Many times in the Bible, when God makes a command, he points it back at himself. “Be holy, for I am holy.” “Be perfect, as your Father in heaven is perfect.” These exortations are placed, without exception, as conclusions to moral edicts. In other words, God is saying: “Do as I do, and be as I am.”

So if the reason God himself gives for our acting according to the moral code he has set out for us is: “so that you will be as I am,” it would seem that this code is how God himself behaves. This code is perfect, righteous, holy and just.

So if God wants these people to go to Hell, and is perfectly pleased – in fact, he's "delighted" according to many Calvinist theologians – that these people are going to Hell, and we're to live up to his character, shouldn't we also delight in the fact that so many see damnation and suffering?
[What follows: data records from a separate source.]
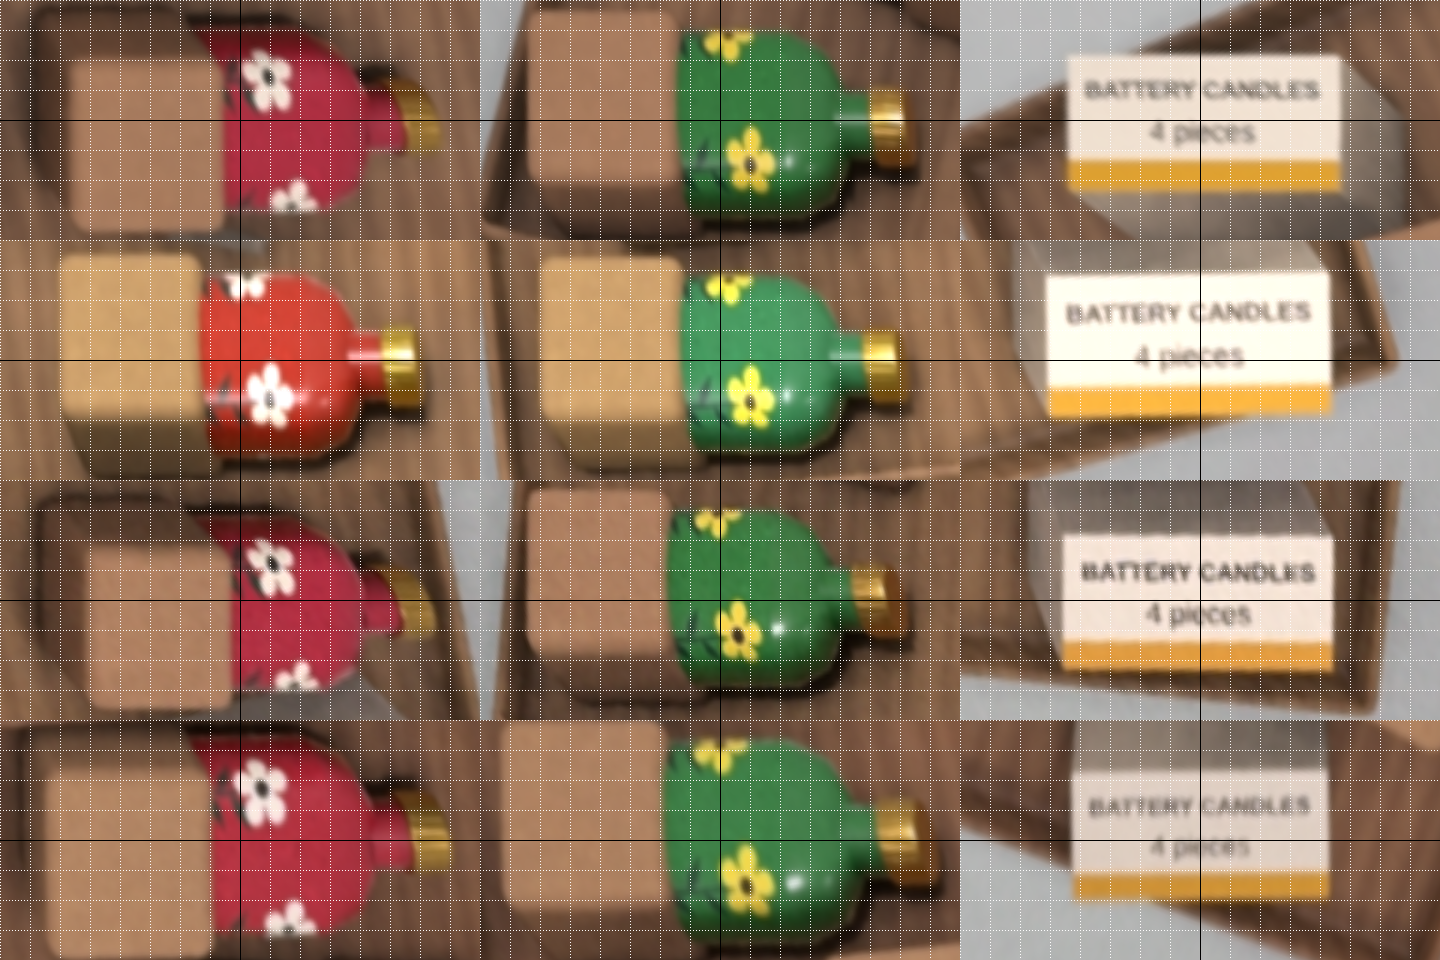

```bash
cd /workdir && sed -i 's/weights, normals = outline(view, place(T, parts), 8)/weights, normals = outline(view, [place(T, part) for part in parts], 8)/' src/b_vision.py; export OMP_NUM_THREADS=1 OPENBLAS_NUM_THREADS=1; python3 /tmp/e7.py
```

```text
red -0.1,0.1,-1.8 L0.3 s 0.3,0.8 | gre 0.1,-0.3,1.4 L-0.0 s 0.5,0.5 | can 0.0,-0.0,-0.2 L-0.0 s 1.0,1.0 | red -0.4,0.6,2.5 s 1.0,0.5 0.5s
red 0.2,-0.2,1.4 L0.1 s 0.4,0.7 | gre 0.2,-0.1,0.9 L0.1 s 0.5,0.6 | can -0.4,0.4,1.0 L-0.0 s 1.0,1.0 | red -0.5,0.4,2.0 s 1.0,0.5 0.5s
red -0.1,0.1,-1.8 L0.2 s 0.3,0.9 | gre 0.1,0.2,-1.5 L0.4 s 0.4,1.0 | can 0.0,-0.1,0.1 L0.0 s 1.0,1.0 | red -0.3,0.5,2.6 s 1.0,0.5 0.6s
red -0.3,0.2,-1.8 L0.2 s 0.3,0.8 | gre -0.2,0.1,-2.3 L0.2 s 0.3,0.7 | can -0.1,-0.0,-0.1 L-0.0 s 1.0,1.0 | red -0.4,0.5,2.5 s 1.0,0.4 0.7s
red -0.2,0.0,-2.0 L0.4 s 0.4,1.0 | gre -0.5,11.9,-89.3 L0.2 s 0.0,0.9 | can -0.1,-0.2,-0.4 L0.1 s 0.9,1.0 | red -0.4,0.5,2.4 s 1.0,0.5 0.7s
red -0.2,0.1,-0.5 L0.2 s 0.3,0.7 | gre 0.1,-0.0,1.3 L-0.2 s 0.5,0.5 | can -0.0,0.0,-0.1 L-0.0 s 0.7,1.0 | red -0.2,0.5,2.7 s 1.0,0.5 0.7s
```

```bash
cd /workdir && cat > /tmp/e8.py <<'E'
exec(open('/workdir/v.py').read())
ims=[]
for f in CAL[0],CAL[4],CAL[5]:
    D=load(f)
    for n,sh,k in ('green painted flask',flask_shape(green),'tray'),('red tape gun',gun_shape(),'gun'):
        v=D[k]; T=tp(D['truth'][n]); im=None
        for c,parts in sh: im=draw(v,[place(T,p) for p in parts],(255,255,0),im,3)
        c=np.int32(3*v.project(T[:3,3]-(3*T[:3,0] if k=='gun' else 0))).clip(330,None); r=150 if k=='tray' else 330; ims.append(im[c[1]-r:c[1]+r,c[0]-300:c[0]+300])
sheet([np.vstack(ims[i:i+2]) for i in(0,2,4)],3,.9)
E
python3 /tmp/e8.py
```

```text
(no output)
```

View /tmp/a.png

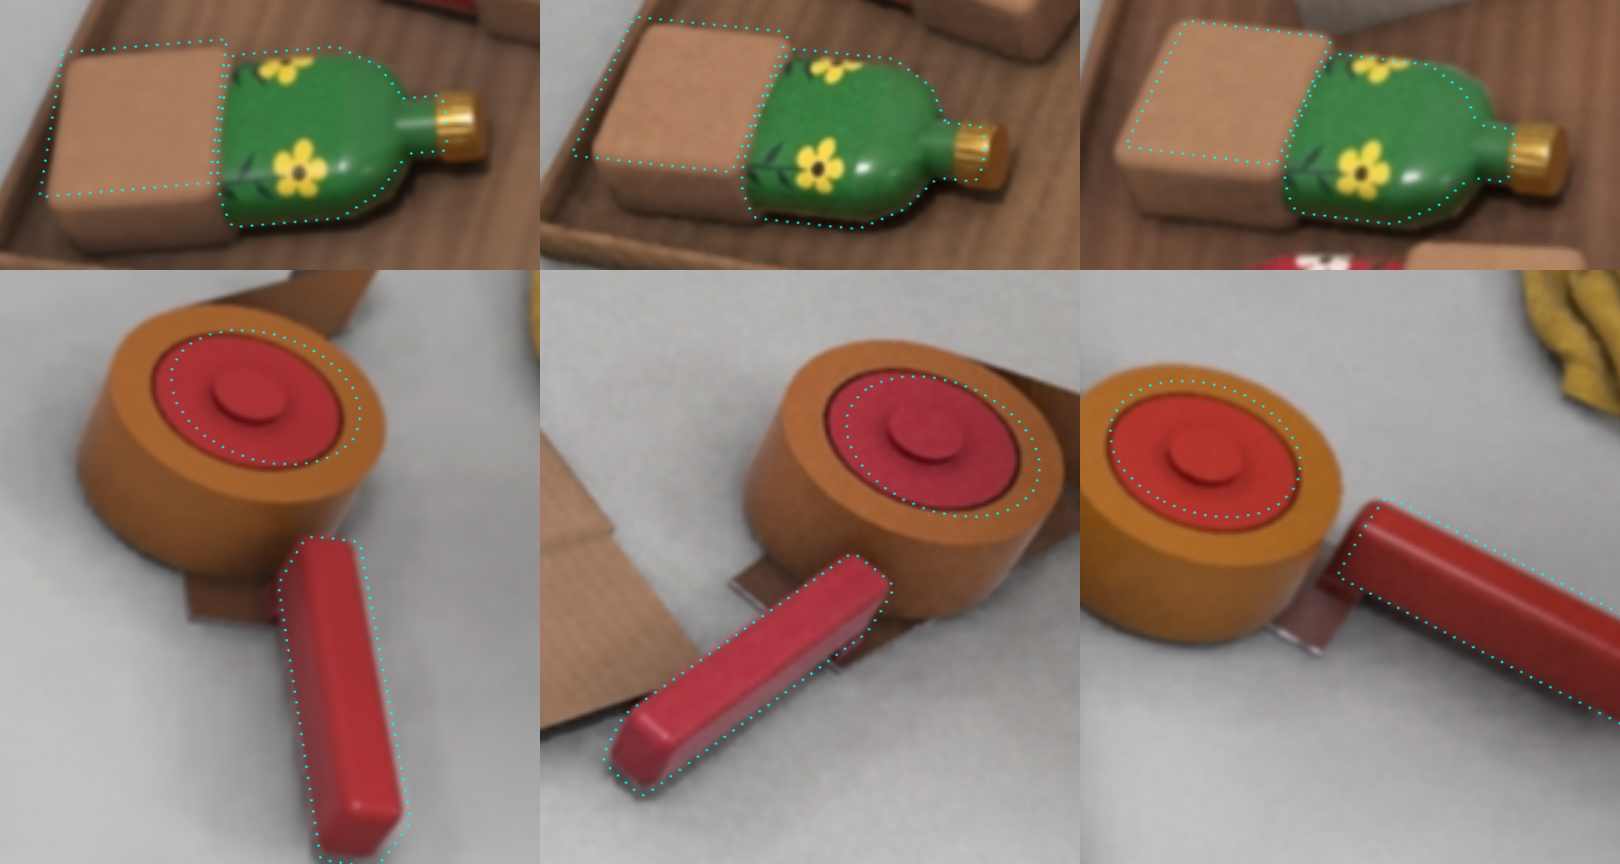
So again, we have to be careful, because we have only three options in this case: 1) The Bible is wrong, and Man is not called to exemplify God's character, so we're not allowed to celebrate people's entry into Hell, or 2) The Bible is right, and man is called to be as God is, and God delights in Hell, so we should delight in Hell, or 3) The Bible is right, and man is called to be as God is, and God mourns the loss of lost souls into Hell, and so we should as well.


But we can't have it both ways. The Bible makes that pretty clear.

To be fair, this isn't really an argument against Calvinism - just a demonstration of a very ugly (and very necessary) side of it.